Sunday, 28 June 2015

What Milo Saw - Virginia Macgregor


Synopsis:

A BIG story about a small boy who sees the world a little differently

Nine-year-old Milo Moon has retinitis pigmentosa: his eyes are slowly failing and he will eventually go blind. But for now he sees the world through a pin hole and notices things other people don't. When Milo's beloved gran succumbs to dementia and moves into a nursing home, Milo soon realises there's something very wrong at the home. The grown-ups won't listen to him so with just Tripi, the nursing home's cook, and Hamlet, his pet pig, to help, Milo sets out on a mission to expose the nursing home and the sinister Nurse Thornhill.

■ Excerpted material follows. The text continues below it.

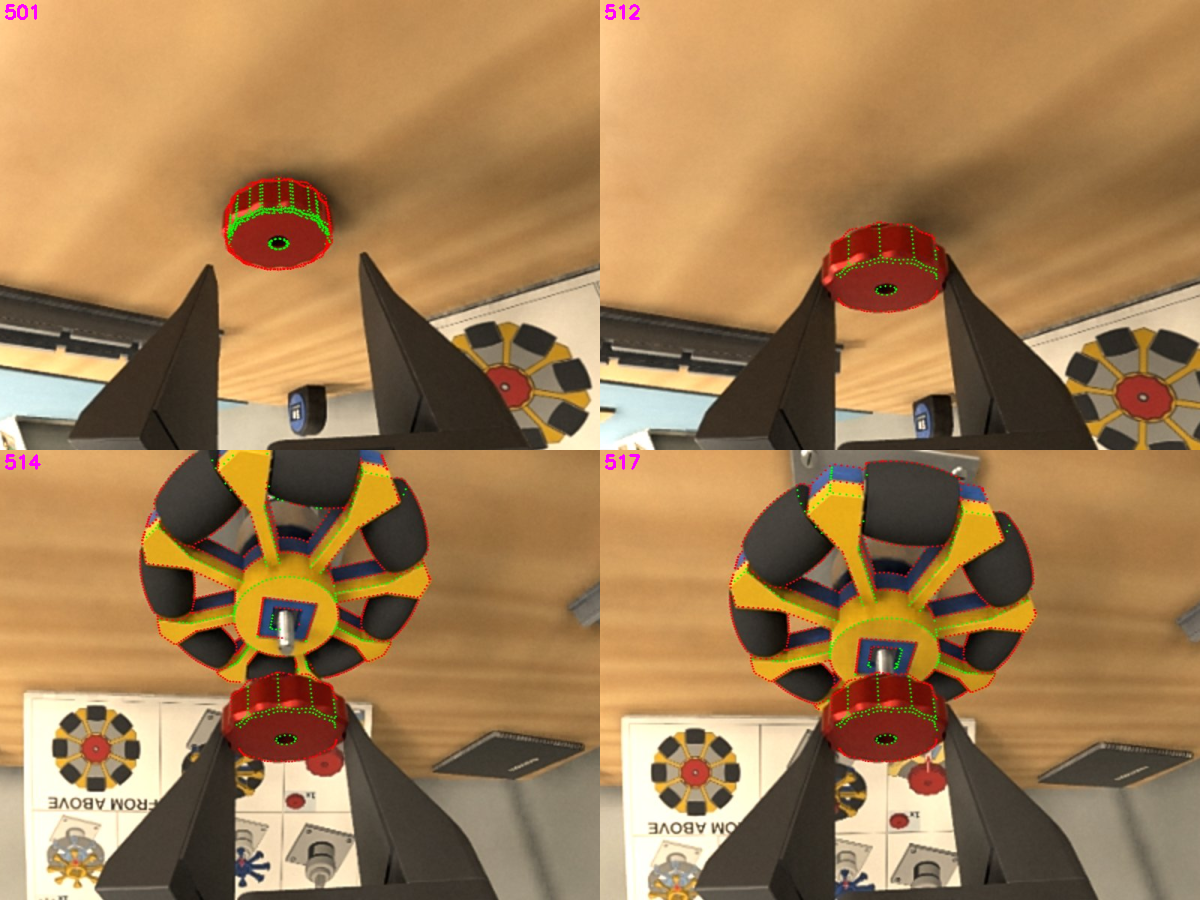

Insightful, wise and surprising, What Milo Saw is a novel filled with big ideas, simple truths and an emotional message that will resonate with everyone. Milo sees the world in a very special way and it will be impossible for you not to fall in love with him, savour every moment you spend with him and then share his story with everyone you know.

What did I think?

This was another book that hooked me from the first page; I couldn't put down and finished it in two sittings.  Milo is such a wonderful character and despite only seeing a little bit of the world through his "pinhole" he sees things that other people don't notice.  I finished this book thinking "wow, I really do take my sight for granted".  As Milo rushes to expose the Forget Me Not nursing home before he loses his sight, I found myself swept along with the gang and was punching the air in delight every time Nurse Thornhill got captured on camera and the noose around her neck tightened.

The residents were a spunky bunch and sometimes Nurse Thornhill's actions were difficult to read about, as we have seen bad press about nursing homes.  I know the majority of homes are respectable and well run, but unfortunately this story could be more fact than fiction for some residents of nursing homes.

I liked the story of Tripi - we often hear of illegal immigrants in a negative way, but Tripi was willing to work and make a better life for himself.  The story of his escape from Syria was heart-wrenching and again with the things we have seen on the news, we can apply this to real life which makes it even more poignant.

I mustn't forget Hamlet the pig!  He is as loveable as Milo.  They complement each other and it was lovely when Milo sent Hamlet to Gran's nursing home to keep her warm at night.  A completely unselfish act by a wonderful little boy.  Now where do I buy one of these teacup pigs?

This book is ideal for readers who loved Mark Haddon's The Curious Incident of the Dog in the Night-time but I would also put it alongside RJ Palacio's Wonder.  As I can't imagine what it would be like to lose my sight, this book really made me feel grateful for what I have.  I am in awe of people who don't let things like losing their site get in the way of life, as I'm sure I would be afraid to leave the house.  Although it is sad that Milo is losing his sight, he doesn't feel sorry for himself, and I found myself feeling respect for him rather than feeling sorry for him.

Despite the sad subject matter, it really is a feel good book!  I laughed out loud quite often at some of Milo's observations.  The author has really got inside Milo's skin and has written a most excellent book that everybody should read.

I received this book from NetGalley in exchange for an honest review.